Thursday, 26 January 2012

Gingrich Rockets Past Romney on the Space Issue (ContributorNetwork)

COMMENTARY | The all-important Florida primary could create the most closely watched "Space Race" since the United States and the Soviet Union competed for aerospace glory. And in this battle, former House Speaker Newt Gingrich is likely to blast off past ex-Massachusetts Governor Mitt Romney.

As Newt Gingrich announced a John F. Kennedy-like speech on space exploration for Florida, cynics are likely to see it as nothing more than election year politics designed to appeal to a narrow slice of voters in a key state. But Gingrich has always been pro-space since he came to Congress.

In the 1980s, Newt Gingrich helped found the Congressional Space Caucus, designed to get legislators of both parties to support space exploration and ward off budget cuts, according to The Space Review by Jeff Foust. Foust writes that Gingrich was also "a member of the Board of Governors of the National Space Society. In several debates and campaign appearances over the last several months Gingrich, in response to questions and sometimes of his own volition, has brought up space policy."

This is more than just public talk as well. Gingrich pushed hard for space exploration behind closed doors in negotiations with the Clinton Administration in the 1990s, according to the U.S. News and World Report in a 2008 article. "Gingrich viewed it [the abortion issue] as a bargaining chip that could be used to exact concessions from Democrats on issues that were more important to him, such as increased spending for defense and space exploration," the U.S. News and World Report staff wrote.

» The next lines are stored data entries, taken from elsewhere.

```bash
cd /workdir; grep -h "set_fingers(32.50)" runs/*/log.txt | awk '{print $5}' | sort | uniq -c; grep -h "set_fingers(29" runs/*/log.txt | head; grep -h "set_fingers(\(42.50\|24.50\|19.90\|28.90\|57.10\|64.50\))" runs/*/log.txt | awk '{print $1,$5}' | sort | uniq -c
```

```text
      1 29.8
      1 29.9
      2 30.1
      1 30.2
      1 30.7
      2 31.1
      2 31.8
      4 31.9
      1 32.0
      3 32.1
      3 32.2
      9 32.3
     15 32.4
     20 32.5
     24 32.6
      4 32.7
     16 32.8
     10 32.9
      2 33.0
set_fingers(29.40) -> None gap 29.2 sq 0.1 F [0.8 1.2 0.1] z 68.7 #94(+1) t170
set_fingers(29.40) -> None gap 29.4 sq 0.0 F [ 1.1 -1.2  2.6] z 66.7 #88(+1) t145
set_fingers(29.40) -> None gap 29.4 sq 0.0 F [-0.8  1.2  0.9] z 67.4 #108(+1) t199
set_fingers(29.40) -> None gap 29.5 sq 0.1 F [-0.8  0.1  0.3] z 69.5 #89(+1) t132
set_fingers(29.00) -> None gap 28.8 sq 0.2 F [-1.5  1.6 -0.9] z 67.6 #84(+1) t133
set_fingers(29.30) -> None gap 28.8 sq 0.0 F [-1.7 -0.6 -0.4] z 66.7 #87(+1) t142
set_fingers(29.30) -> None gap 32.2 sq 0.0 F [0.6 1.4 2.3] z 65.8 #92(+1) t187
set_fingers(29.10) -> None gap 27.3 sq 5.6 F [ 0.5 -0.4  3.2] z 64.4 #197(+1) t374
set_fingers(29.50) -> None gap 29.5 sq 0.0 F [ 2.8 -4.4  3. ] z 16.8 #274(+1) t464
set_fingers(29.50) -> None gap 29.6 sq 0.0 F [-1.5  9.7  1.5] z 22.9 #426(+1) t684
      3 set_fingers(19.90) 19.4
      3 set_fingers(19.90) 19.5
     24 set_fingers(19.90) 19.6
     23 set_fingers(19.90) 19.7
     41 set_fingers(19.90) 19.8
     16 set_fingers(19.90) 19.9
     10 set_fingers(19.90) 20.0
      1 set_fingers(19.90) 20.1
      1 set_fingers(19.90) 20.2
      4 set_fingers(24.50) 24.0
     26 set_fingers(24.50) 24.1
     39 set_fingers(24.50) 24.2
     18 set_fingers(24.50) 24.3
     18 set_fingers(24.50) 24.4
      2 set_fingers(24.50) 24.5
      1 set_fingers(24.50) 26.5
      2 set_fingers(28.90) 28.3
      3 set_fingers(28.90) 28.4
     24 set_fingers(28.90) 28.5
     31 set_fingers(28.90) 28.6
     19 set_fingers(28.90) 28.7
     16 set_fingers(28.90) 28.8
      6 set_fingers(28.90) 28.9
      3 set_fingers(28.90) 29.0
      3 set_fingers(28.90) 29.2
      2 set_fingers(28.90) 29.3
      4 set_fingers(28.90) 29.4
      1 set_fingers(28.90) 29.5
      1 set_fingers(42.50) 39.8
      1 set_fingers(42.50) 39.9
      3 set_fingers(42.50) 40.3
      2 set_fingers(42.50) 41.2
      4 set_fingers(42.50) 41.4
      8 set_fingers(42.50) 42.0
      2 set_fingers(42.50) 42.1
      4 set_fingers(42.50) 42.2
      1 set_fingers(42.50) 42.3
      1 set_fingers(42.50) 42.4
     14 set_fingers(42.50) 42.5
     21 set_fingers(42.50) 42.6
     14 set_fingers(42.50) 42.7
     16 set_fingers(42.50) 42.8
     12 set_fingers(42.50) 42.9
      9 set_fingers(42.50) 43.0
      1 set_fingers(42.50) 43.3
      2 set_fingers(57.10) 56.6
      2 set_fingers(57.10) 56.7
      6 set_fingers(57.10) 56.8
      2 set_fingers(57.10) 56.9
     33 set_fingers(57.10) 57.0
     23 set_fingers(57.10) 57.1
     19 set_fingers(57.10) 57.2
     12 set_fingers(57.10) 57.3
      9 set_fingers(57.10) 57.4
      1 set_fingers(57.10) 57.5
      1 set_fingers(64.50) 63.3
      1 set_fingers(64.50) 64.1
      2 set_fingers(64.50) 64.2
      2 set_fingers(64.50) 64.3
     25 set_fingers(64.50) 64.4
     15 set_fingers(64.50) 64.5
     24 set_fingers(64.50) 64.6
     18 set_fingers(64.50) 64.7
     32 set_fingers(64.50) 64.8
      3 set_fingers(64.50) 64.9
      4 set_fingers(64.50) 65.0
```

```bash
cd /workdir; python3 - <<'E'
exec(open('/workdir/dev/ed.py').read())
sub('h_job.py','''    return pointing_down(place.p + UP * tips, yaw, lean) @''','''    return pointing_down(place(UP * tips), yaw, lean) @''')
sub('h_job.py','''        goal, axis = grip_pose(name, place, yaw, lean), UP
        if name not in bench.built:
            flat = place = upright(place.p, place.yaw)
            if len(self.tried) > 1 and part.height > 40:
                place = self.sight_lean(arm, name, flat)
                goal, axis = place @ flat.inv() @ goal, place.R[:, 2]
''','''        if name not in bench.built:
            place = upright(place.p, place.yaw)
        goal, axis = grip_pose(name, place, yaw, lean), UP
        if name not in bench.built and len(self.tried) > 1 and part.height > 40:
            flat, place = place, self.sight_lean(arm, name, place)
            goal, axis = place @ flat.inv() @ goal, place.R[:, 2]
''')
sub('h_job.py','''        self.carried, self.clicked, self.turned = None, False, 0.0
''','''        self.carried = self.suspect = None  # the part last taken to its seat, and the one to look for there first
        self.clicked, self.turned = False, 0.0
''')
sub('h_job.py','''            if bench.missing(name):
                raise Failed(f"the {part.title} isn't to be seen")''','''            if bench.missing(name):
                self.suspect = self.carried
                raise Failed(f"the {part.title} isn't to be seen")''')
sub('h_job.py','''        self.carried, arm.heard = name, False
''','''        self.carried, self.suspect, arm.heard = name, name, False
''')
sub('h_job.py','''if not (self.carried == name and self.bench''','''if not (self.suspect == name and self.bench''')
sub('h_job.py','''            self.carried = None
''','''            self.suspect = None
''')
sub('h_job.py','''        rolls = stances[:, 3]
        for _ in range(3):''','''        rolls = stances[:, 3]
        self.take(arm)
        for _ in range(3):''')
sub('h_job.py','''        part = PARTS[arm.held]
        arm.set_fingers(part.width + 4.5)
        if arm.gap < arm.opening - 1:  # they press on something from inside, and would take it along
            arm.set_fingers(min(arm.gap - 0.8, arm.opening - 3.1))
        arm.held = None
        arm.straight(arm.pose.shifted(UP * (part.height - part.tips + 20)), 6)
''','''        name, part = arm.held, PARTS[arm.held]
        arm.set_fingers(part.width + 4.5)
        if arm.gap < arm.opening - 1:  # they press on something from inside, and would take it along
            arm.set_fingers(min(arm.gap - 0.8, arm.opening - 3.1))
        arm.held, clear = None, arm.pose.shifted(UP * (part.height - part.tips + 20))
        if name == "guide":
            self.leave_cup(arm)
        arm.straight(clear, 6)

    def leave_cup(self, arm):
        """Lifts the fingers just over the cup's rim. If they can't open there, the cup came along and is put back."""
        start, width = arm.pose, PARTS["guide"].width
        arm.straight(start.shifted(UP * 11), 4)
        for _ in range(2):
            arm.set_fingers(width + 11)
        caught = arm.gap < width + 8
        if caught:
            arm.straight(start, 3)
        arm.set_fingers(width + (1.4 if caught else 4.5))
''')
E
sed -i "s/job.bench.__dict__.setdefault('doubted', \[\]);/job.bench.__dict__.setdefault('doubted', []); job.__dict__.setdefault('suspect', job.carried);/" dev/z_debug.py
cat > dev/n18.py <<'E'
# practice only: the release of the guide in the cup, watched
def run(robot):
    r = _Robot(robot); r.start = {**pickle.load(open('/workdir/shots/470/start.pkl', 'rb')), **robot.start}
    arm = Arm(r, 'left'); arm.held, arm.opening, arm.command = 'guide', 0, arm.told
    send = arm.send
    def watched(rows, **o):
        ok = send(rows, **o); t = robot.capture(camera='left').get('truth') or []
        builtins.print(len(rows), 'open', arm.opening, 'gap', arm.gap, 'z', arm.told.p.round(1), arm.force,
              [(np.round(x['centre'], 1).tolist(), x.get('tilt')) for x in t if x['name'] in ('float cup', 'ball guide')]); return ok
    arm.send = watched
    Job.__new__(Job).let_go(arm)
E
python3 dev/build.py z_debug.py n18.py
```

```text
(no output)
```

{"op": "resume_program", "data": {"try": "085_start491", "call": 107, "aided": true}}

Romney himself is no real fan of the space program, according to Foust. Though he endorsed Bush's space speech in 2004, he has never supported increasing NASA's budget. He opposes the idea of a lunar mining colony, and has used space spending to tease Gingrich, calling him "Newt Skywalker." Romney has changed his tune since coming to the Sunshine State, but he's more of a "Johnny-come-lately" on the issue, rather than a John Glenn on space enthusiasm.

In a neck-and-neck nomination battle, the Republican nominees are looking for any votes that they can. And Romney's early anti-space jibes against Gingrich were good for laughs in Iowa, but are likely to put him in the category with the Russians, looking at the American Apollo 11 moon landing with envy.